Os reguladores estão convencidos de que há que fazer isso (regular a tecnologia). Estão dispostos e trabalhando conosco. Há ainda perguntas sobre como certificar baterias, autonomia, sistemas que são novos. Temos de construir esse quadro regulatório. Também terá de se regular o comércio desse negócio: quais os impostos, as normas de privacidade, as normas de dados, o ruído permitido, as condições urbanísticas. É preciso regular também construir ‘rodovias’ nos céus das cidades, integrar isso com os aeroportos e definir a regulação dos veículos. É bastante complexo. São muitos tópicos. É uma coisa que parece muito bonita, um sonho que temos desde pequenos, mas é preciso acordar e começar a trabalhar.
Não. Helicópteros são ferramentas fantásticas e polivalentes. Não haverá uma canibalização, mas sim um mercado novo, que os eVtols ocuparão. Está claro que os eVtols serão mais simples em número de peças e arquiteturas. Exigirão manutenção menor. Por isso, seu preço e o custo de operação serão mais acessíveis. Mas não se pode esquecer que as tecnologias têm custo. Não acredito que as tarifas serão muito baixas no curto prazo. Os helicópteros não se democratizaram porque nunca houve escala para que mais gente os usassem. Isso limitou seu desenvolvimento. Como os eVtols são elétricos, os custos operacionais são mais baratos, o que pode democratizar o serviço.
A autonomia é algo muito relevante principalmente em aeronaves pequenas, onde o espaço do piloto pode representar entre 25% e 30% das receitas, caso seja substituído por um passageiro. Por isso, acho que, nesse mercado, temos de trabalhar em direção à autonomia.

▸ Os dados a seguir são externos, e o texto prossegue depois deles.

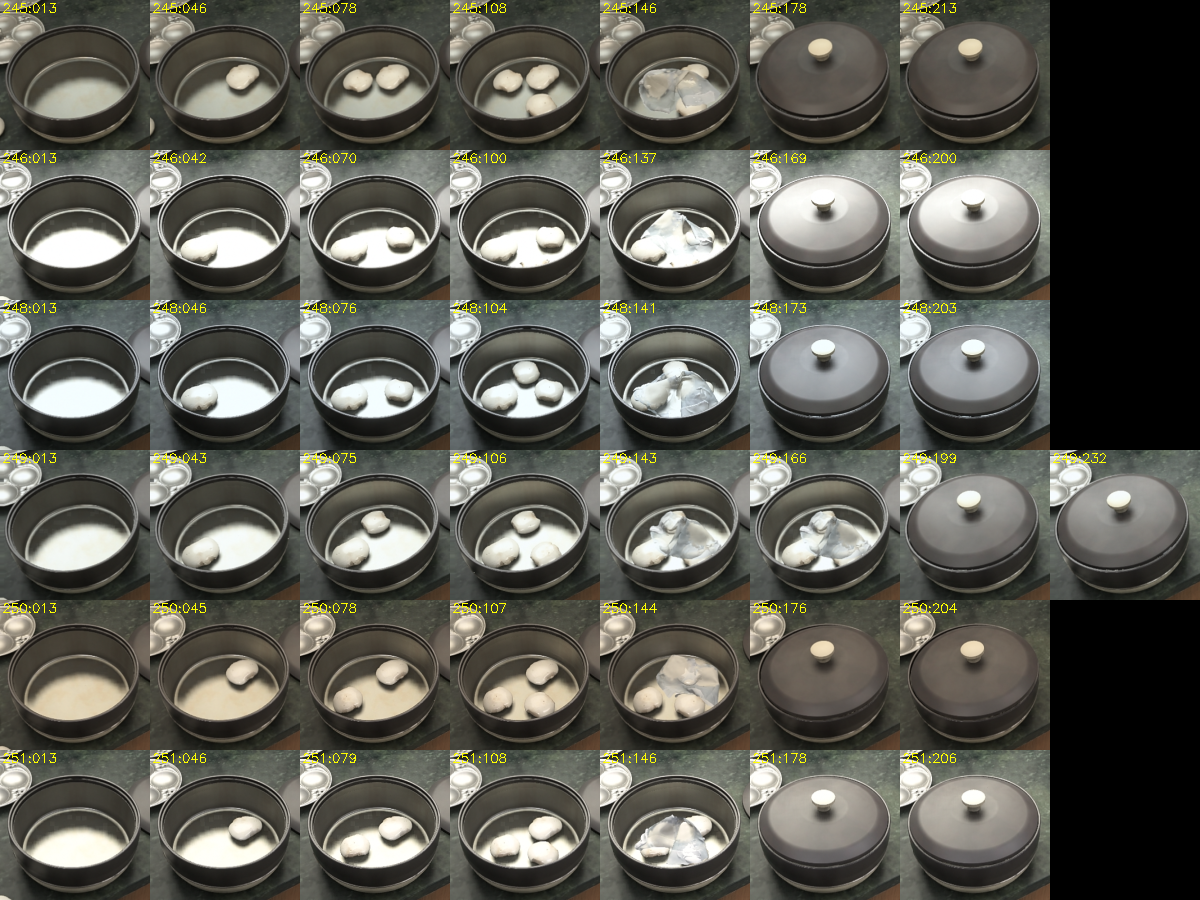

Mas não depende da Airbus que os primeiros sejam autônomos, depende dos reguladores. Nós estamos desenvolvendo tecnologias de autonomia e de pilotagem remota.
Começamos a trabalhar em São Paulo (com a Voom) por uma razão: a cidade mostra ser avançada em mobilidade aérea urbana. É muito importante que as autoridades daí sejam capazes de considerar essa liderança. Acredito que as primeiras aplicações comerciais no mundo de eVtols certificados ocorrerão em São Paulo. A cidade tem o ecossistema e a aceitação social para isso. Não há lugar melhor para fazer testes que um lugar onde operações aéreas já existem. Agora, as autoridades têm de ser exigentes, como são com helicópteros, para que se priorize a segurança.